Lots of ugly, grueling moments here, especially in the riffage. Scheidt appears to be in no rush to throw down, as evidenced by opener “Burning the Altar” where his seismic wall of guitars takes hold and never lets up, while a killer groove pops in and out. “The Lie That Is Sin” follows suit, with what could be one of more the earth-shattering intros in recent memory.
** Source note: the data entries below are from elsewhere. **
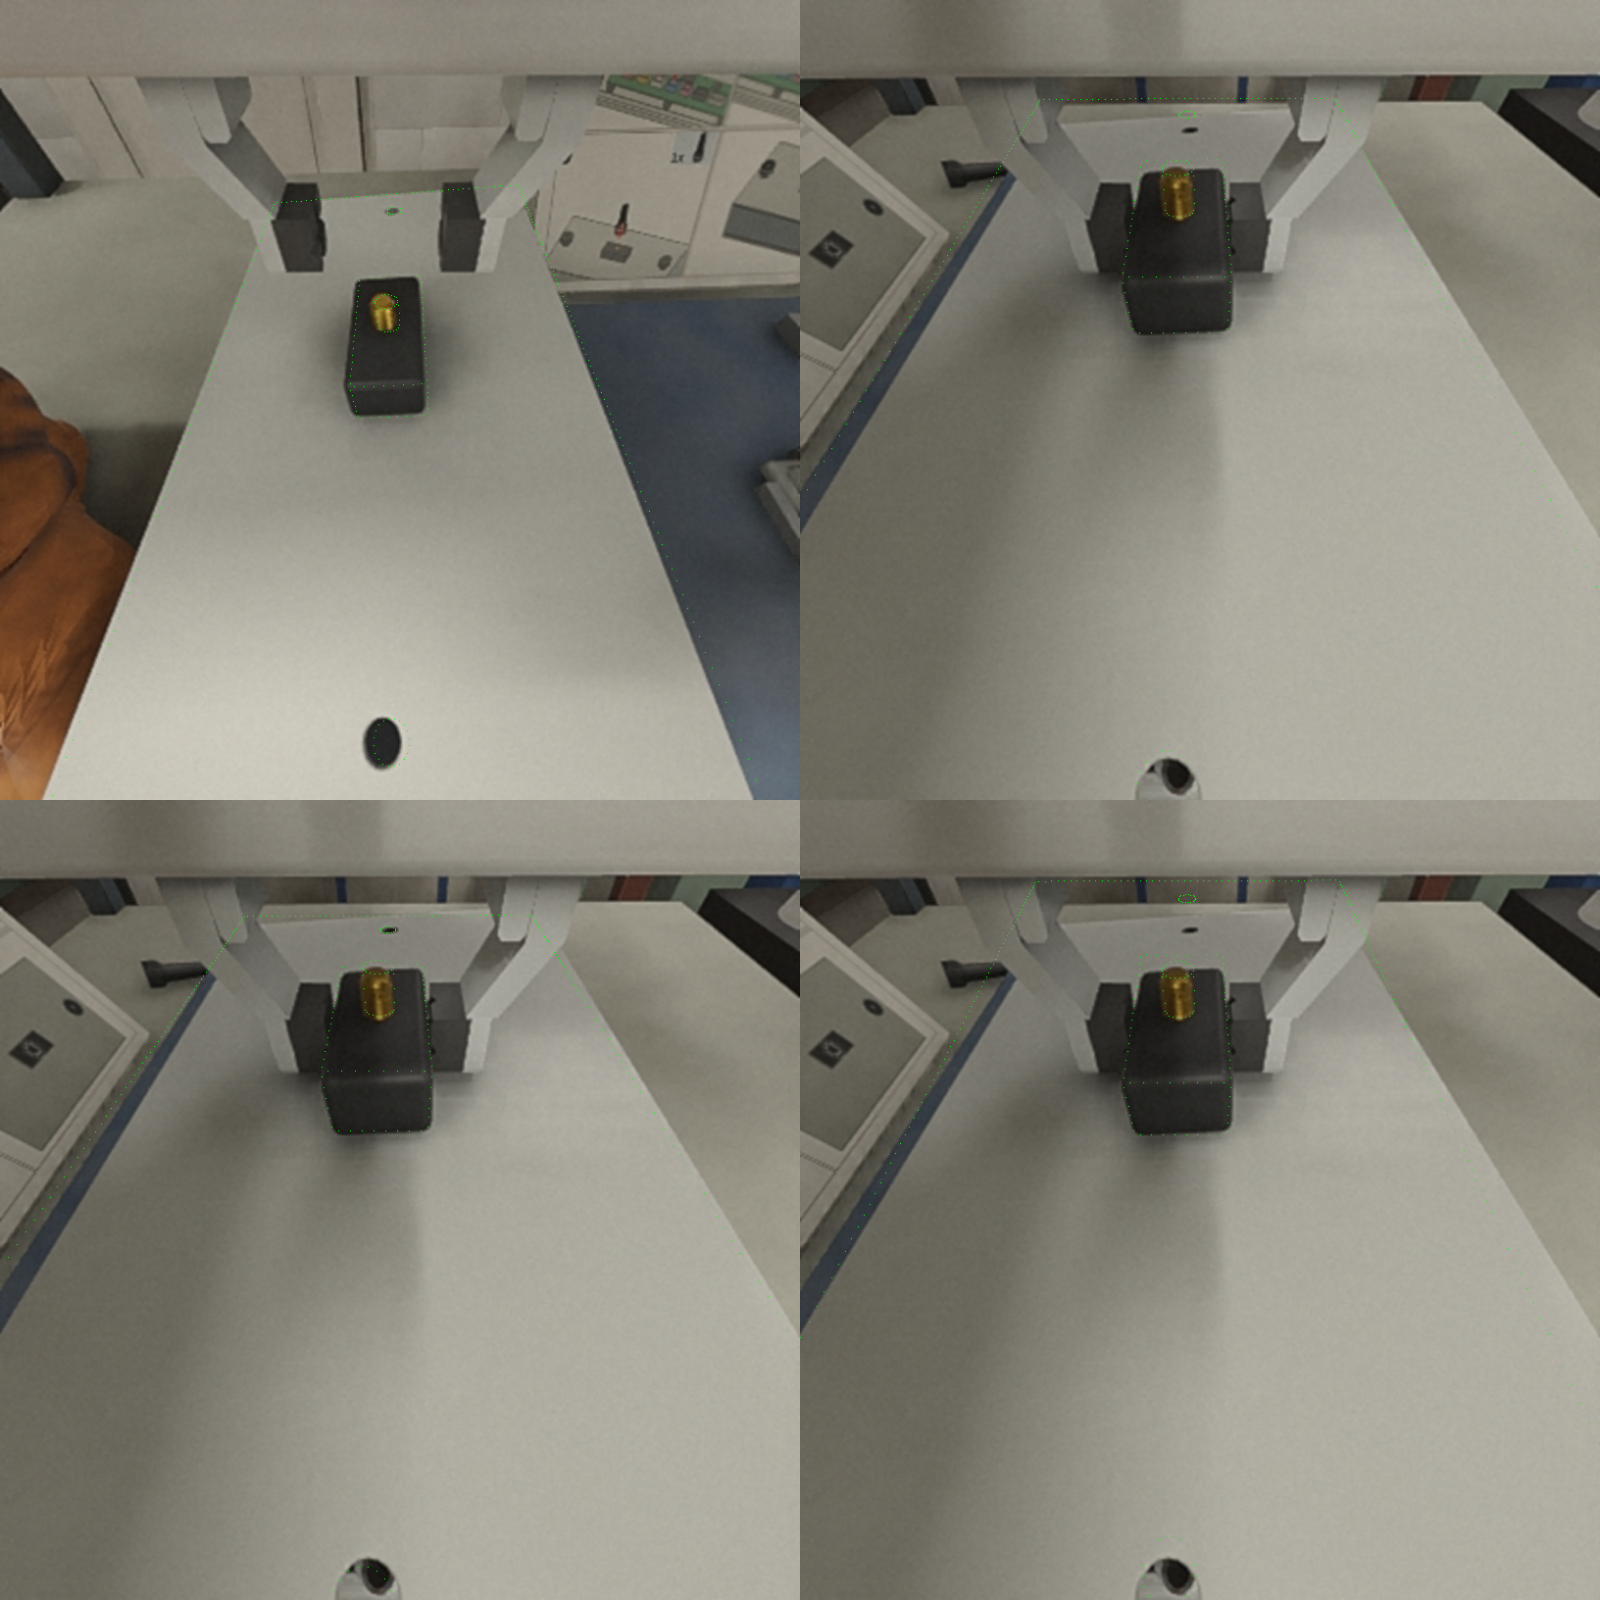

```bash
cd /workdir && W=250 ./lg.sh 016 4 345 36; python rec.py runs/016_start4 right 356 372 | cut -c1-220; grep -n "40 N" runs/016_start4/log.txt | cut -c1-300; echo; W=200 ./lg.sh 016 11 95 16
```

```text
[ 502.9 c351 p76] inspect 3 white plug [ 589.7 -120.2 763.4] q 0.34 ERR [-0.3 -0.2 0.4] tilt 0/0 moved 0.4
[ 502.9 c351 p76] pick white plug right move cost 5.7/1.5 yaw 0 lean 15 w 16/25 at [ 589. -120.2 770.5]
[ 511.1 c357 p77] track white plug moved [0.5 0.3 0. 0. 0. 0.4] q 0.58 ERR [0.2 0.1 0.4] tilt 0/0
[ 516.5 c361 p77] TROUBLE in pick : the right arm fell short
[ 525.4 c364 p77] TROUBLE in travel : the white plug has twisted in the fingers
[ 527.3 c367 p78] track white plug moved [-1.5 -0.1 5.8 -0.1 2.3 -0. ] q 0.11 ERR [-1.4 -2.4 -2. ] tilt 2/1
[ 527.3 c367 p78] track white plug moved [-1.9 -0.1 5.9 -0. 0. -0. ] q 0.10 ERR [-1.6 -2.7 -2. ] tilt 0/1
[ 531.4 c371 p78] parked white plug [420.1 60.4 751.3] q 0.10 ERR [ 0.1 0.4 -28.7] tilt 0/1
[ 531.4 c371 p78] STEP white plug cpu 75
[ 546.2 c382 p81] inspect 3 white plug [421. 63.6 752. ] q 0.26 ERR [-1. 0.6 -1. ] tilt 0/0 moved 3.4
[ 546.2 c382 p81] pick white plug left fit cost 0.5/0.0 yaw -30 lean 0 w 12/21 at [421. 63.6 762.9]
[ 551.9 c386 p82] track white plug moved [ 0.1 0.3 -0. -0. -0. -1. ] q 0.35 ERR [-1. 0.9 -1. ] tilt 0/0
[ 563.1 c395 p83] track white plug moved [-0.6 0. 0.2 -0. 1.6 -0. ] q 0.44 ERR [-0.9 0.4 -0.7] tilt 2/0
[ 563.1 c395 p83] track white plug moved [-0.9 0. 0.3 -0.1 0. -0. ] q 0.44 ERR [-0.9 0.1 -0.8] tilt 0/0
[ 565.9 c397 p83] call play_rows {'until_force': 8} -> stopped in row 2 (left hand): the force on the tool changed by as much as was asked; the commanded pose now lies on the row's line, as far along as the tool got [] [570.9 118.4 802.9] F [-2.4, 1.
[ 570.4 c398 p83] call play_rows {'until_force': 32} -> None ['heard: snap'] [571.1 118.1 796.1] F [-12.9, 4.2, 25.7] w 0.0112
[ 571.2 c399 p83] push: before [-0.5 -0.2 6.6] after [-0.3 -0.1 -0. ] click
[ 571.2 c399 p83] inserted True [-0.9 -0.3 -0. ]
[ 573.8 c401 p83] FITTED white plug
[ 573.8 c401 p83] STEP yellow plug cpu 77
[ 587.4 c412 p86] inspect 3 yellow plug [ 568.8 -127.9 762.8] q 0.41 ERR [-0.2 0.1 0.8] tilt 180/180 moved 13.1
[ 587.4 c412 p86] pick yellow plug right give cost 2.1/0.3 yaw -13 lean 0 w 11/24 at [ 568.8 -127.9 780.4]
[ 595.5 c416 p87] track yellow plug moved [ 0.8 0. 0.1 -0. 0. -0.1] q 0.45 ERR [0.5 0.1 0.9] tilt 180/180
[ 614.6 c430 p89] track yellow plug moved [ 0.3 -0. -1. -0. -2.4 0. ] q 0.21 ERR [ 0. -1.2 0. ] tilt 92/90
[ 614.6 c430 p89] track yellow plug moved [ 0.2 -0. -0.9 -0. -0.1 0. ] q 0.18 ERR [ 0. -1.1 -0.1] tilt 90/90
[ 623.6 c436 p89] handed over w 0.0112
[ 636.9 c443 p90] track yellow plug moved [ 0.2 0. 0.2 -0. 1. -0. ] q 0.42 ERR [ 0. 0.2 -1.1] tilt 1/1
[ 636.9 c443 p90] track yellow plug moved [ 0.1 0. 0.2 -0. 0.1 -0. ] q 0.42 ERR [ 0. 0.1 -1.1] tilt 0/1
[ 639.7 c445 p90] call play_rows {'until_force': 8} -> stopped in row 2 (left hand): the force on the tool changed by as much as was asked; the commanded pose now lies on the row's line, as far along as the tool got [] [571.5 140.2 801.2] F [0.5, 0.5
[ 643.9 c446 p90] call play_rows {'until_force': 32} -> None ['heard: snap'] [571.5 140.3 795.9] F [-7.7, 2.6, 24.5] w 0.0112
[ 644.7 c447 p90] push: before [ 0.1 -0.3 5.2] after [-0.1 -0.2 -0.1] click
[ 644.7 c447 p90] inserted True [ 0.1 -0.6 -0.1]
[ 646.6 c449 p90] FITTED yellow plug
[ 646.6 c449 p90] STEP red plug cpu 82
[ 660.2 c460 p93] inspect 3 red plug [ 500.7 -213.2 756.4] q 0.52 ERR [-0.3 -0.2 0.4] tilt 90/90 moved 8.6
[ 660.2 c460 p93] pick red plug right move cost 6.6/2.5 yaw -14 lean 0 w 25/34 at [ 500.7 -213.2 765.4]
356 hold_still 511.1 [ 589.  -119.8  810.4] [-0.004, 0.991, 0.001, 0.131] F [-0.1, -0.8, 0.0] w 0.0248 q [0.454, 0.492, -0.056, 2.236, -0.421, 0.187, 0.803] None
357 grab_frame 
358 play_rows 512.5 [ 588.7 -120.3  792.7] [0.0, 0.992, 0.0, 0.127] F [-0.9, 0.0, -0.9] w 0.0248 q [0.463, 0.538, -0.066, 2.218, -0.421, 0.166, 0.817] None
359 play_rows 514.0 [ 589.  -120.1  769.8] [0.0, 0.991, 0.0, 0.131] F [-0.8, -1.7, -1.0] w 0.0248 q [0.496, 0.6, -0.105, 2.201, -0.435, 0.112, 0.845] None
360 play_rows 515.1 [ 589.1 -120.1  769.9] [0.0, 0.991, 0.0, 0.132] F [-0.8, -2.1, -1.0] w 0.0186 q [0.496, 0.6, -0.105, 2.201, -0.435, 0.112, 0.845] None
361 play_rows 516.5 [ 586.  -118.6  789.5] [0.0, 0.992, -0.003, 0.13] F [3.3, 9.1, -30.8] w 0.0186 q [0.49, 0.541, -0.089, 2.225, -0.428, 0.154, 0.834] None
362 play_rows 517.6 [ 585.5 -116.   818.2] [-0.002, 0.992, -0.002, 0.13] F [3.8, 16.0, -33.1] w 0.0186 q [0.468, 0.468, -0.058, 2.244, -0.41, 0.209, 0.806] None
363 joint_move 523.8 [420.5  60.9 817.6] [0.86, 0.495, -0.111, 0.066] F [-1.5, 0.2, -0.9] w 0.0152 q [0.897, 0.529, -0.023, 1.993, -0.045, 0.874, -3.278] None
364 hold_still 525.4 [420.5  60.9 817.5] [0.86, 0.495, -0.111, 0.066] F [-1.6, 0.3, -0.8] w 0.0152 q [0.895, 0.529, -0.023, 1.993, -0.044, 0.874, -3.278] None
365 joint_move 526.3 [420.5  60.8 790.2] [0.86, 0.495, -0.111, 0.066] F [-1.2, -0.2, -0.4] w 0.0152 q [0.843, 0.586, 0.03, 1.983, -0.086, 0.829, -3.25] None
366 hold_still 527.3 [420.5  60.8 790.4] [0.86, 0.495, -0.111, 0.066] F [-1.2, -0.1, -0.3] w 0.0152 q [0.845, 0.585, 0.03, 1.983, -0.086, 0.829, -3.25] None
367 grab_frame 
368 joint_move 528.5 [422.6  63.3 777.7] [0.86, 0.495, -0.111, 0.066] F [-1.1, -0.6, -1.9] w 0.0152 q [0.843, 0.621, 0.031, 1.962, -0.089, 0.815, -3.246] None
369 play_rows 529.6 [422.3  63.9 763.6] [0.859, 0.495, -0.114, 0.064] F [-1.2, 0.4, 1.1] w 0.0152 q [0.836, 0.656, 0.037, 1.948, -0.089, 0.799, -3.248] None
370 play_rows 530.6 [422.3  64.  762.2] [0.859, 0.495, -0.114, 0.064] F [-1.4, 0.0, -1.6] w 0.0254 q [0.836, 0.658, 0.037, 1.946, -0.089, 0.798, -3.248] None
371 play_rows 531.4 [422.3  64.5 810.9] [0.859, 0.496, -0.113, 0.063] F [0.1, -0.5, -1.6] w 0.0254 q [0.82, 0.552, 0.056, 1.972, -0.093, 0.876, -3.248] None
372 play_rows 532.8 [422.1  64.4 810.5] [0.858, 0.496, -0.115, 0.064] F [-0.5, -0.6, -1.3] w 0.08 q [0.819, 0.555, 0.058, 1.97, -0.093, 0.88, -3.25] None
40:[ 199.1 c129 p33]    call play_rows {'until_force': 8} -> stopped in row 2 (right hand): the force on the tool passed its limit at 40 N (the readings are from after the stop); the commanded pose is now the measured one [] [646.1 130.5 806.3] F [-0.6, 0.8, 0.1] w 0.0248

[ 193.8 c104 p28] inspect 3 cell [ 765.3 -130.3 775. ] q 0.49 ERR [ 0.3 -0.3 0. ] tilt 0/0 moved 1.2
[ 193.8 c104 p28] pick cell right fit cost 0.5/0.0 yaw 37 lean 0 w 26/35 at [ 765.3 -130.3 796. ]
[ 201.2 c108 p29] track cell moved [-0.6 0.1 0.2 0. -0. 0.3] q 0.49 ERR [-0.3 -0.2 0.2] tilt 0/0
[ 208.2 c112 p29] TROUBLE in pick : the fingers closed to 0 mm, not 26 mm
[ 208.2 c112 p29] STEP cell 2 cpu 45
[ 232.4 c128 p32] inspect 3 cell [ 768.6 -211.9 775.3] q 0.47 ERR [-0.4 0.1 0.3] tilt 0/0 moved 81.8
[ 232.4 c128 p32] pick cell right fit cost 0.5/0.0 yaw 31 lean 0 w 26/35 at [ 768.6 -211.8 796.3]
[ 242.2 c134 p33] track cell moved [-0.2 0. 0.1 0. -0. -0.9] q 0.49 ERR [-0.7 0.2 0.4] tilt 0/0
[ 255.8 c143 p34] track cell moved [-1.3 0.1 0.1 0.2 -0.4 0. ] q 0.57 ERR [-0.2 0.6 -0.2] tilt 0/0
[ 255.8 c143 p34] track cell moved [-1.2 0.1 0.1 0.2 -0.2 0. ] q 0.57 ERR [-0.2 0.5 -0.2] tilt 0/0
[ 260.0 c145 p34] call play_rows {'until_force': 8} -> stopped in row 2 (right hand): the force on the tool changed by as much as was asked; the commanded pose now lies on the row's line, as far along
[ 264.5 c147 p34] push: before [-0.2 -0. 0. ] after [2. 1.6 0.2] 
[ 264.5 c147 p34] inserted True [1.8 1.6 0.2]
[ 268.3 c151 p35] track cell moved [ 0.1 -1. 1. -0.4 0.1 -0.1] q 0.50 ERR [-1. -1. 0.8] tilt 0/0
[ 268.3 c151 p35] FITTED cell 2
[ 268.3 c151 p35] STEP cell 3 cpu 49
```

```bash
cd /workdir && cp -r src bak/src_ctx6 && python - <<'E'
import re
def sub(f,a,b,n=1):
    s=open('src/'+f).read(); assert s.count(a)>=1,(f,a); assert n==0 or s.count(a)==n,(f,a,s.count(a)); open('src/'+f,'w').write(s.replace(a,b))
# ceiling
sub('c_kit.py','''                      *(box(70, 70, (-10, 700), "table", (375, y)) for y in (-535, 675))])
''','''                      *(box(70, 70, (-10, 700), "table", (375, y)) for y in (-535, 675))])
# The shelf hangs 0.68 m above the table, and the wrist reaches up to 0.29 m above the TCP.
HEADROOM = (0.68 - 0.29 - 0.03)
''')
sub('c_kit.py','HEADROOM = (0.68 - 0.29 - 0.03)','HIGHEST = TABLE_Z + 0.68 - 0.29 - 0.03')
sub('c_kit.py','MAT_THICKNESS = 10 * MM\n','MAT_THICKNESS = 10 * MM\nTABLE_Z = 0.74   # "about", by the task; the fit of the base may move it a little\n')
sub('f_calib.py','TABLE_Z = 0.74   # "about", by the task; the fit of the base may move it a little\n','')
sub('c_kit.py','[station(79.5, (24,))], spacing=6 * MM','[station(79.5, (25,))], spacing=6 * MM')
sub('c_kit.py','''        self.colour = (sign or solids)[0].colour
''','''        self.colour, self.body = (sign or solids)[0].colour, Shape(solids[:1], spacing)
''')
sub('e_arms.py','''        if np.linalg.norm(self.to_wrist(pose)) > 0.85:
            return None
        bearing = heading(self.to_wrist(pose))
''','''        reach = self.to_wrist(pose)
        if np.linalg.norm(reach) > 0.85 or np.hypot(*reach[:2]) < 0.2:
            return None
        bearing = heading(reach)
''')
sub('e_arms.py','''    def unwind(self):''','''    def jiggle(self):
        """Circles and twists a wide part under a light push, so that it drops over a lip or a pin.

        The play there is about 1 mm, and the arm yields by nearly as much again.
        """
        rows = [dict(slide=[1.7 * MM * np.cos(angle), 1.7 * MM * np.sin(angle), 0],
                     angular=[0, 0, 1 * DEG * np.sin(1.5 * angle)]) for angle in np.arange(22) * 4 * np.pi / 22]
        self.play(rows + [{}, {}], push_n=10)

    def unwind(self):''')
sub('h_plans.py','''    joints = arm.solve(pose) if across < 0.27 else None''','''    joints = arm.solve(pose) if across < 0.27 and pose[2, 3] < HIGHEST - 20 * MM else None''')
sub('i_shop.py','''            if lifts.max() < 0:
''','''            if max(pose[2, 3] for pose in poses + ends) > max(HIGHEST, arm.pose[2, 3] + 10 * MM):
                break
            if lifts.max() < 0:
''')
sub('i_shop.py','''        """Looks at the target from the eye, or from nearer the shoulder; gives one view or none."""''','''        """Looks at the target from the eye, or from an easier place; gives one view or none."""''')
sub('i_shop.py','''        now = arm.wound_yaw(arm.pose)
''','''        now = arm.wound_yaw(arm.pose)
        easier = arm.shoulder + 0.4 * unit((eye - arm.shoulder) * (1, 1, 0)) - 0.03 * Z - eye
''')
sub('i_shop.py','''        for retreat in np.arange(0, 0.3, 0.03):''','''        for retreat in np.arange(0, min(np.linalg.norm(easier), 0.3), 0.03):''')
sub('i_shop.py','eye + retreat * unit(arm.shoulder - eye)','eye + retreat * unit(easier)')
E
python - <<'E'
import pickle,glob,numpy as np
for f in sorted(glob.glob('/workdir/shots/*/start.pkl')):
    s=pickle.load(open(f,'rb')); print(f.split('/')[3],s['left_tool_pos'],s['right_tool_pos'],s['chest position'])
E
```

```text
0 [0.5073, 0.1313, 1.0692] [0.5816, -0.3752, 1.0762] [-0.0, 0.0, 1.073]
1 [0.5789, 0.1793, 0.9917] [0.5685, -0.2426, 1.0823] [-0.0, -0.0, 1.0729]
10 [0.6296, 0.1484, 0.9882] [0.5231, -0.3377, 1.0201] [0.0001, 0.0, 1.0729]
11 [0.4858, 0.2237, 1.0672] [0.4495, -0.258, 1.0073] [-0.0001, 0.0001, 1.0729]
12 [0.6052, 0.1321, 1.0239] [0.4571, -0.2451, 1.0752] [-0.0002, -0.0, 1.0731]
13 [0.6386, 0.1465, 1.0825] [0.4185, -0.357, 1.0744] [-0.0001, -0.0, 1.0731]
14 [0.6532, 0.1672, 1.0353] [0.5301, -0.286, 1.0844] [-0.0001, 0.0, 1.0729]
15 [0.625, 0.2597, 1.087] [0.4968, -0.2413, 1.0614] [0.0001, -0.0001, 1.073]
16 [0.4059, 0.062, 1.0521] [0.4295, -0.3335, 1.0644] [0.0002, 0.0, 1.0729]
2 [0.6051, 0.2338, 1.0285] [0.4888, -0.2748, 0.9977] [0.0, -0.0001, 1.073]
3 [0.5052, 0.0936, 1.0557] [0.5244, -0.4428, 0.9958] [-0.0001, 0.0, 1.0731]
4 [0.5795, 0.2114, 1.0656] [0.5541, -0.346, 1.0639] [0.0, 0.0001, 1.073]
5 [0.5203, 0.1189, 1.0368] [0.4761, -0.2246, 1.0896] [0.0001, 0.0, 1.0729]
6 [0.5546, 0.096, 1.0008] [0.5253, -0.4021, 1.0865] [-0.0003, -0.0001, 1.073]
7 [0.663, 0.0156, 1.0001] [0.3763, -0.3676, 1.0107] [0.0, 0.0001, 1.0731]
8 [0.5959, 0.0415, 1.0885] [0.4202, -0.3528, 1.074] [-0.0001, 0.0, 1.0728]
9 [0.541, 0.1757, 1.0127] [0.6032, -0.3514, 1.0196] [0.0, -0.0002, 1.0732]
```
Scheidt’s vocals are still a bit on the nasally side, which is passable since he spends very little time singing. Instead, Yob, on The Great Cessation is more about those calamitous riffs than ever before and we can count on two hands the number of purely-heavy-as-balls moments on this thing; it’s one big rattle and hum, all accomplished in the span of five tracks. Naturally, there’s lots of open space, lots of pauses, drawn-out riffs, and tempos that wouldn’t dare to cross the 120-bpm threshold. Get used to it.

When the 20-minute title track make its way through, you’re already well-spent, debilitated, throttled, even. Yob have returned at just the right time, still capable of being one of the heaviest, most gruesome bands in town. Music not for the weak of heart or mind, The Great Cessation is the 2009 definition of heavy.

www.myspace.com/yobdoom

(This content originally appeared on Blistering.com)

Hail of Bullets – Warsaw Rising EP (Metal Blade Records)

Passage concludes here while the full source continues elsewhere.